Nessun allarme stranieri
"Non c'è allarme stranieri detenuti", informa poi il rapporto, specificando che negli ultimi dieci anni questi sono diminuiti di oltre 1.000 unità. "L'affollamento delle carceri nell'ultimo anno è principalmente dovuto agli italiani", sancisce Antigone, per poi suggerire che "una ragionevole politica delle migrazioni, diretta a favorire la presenza di donne e a ricongiungere i nuclei familiari, produrrebbe effetti positivi sul tasso di criminalità e di detenzione".
Viene anche incluso un confronto con la situazione generale europea, in cui i reati sono in calo, così come le detenzioni. Si sottolinea nuovamente il contrasto con la tendenza italiana, per cui invece aumentano i carcerati. Inoltre, si precisa, nel nostro Paese il 17% delle condanne va dai 10 ai 20 anni, mentre la media europea è all'11%. È poi presa in esame la possibilità delle misure alternative alla detenzione in carcere, affermando che negli ultimi anni queste siano in aumento. Tuttavia, ciò è dovuto principalmente alla detenzione domiciliare, un metodo che però non tende alla reintegrazione sociale. Inoltre, denuncia il dossier, si nota una grande disparità territoriale: in generale, in molte regioni del Nord queste misure superano di molto le esecuzioni di pena in carcere, mentre nella maggior parte delle regioni meridionali sono appena la metà. La prospettiva del carcere è quindi molto più probabile per chi commette un reato al Sud.
Sofferenza e riabilitazione
Il rapporto considera poi il problema della tossicodipendenza, che affligge un detenuto su quattro. Il costo totale della detenzione di queste persone negli istituti penitenziari è di 70 milioni di euro l'anno, per cui una diversa soluzione di tipo socio-sanitario non solo sarebbe più utile in termini di recupero e reinserimento, ma anche dal punto di vista economico. Vengono anche trattate le questioni dei suicidi e dell'isolamento, spesso relazionate fra loro. Nel 2018 è stato registrato un aumento del numero dei suicidi, così come degli atti di autolesionismo. Questi avvengono nella maggior parte dei casi nei reparti di isolamento, una sofferenza aggiuntiva ad una pena che non è mai semplice. Gli isolamenti disciplinari sono aumentati vertiginosamente negli ultimi anni.

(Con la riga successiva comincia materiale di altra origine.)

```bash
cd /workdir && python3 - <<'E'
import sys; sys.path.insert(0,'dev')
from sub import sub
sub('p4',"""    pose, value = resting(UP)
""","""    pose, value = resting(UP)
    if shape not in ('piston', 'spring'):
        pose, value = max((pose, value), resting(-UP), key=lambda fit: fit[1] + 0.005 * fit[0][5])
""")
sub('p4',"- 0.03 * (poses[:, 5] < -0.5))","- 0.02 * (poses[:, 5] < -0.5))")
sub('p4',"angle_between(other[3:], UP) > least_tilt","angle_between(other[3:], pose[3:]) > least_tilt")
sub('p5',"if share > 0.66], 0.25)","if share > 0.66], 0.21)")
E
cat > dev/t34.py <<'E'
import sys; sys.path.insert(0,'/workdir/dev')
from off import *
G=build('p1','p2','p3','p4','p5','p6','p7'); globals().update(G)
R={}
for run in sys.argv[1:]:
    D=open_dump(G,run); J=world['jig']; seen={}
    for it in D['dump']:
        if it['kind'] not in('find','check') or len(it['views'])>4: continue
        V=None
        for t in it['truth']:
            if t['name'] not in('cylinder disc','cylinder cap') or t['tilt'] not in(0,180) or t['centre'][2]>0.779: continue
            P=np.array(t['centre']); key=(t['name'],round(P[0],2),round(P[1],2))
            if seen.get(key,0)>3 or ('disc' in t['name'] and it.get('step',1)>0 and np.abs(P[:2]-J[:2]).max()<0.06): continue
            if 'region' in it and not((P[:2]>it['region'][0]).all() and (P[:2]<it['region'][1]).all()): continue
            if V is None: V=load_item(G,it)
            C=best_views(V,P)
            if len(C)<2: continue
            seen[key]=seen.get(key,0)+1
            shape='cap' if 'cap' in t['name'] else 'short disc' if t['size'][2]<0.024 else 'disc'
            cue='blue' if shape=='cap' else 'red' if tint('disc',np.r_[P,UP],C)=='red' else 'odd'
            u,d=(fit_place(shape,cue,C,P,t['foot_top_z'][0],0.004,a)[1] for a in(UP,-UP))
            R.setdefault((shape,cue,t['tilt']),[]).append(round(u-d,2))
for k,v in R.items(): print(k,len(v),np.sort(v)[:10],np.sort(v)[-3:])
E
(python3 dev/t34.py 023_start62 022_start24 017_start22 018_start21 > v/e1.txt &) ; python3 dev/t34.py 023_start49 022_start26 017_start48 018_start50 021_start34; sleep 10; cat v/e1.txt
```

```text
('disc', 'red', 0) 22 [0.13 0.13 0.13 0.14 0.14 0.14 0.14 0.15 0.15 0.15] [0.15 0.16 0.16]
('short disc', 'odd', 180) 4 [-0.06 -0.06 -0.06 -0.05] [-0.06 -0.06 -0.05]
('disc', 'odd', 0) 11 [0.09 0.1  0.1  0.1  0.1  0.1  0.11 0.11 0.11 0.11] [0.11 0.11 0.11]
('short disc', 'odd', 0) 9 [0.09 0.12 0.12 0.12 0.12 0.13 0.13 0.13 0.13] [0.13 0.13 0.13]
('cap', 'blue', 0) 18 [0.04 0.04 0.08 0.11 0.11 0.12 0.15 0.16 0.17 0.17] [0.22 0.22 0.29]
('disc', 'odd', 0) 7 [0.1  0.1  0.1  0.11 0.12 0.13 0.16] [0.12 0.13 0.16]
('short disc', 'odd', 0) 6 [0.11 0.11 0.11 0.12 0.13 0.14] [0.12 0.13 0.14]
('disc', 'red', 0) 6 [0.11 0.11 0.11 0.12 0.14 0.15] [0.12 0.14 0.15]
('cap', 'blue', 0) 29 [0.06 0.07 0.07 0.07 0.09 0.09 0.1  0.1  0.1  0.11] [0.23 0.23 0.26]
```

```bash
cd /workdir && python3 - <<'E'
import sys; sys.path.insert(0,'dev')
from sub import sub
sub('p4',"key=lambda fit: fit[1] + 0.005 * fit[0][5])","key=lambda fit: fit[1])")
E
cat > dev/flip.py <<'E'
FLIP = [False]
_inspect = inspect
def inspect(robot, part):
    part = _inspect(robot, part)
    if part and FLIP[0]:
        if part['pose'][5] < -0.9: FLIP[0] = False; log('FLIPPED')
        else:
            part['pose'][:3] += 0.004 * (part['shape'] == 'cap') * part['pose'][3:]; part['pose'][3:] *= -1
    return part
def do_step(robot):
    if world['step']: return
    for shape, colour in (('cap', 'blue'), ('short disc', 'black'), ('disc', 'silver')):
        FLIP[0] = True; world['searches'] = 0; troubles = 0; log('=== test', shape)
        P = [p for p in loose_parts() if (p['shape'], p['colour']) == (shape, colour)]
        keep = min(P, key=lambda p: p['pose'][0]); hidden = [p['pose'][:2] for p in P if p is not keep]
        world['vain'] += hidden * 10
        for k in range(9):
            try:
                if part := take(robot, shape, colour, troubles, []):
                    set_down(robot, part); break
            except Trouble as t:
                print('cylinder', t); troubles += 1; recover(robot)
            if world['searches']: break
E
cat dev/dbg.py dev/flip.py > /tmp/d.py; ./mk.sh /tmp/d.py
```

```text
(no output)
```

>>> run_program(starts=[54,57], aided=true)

Antigone ha presentato una proposta di legge per rivedere proprio tutto il sistema dell'isolamento, con lo scopo di prevenire i suicidi nelle carceri.
Per quanto riguarda invece il lavoro e l'istruzione, ci sono dati più o meno positivi. Sono circa il 30% dei detenuti coloro che vengono occupati in un lavoro, e spesso sono impiegati solamente per qualche ora alla settimana. Un miglioramento di una rete lavorativa che coinvolga i carcerati, sottolinea il rapporto, avrebbe sicuramente un impatto positivo nella loro detenzione. Ad ogni modo, il numero dei ristretti iscritti ad un corso scolastico è in aumento. In ultima, viene considerato il personale che lavora negli istituti penitenziari, denunciando una carenza dell'organico di circa il 16%. Nonostante ci sia comunque un agente ogni due detenuti (la media europea è di 1 ogni 2,6), mancano gli educatori e i mediatori culturali che possano riabilitare queste persone e guidarle nel loro reinserimento nella società.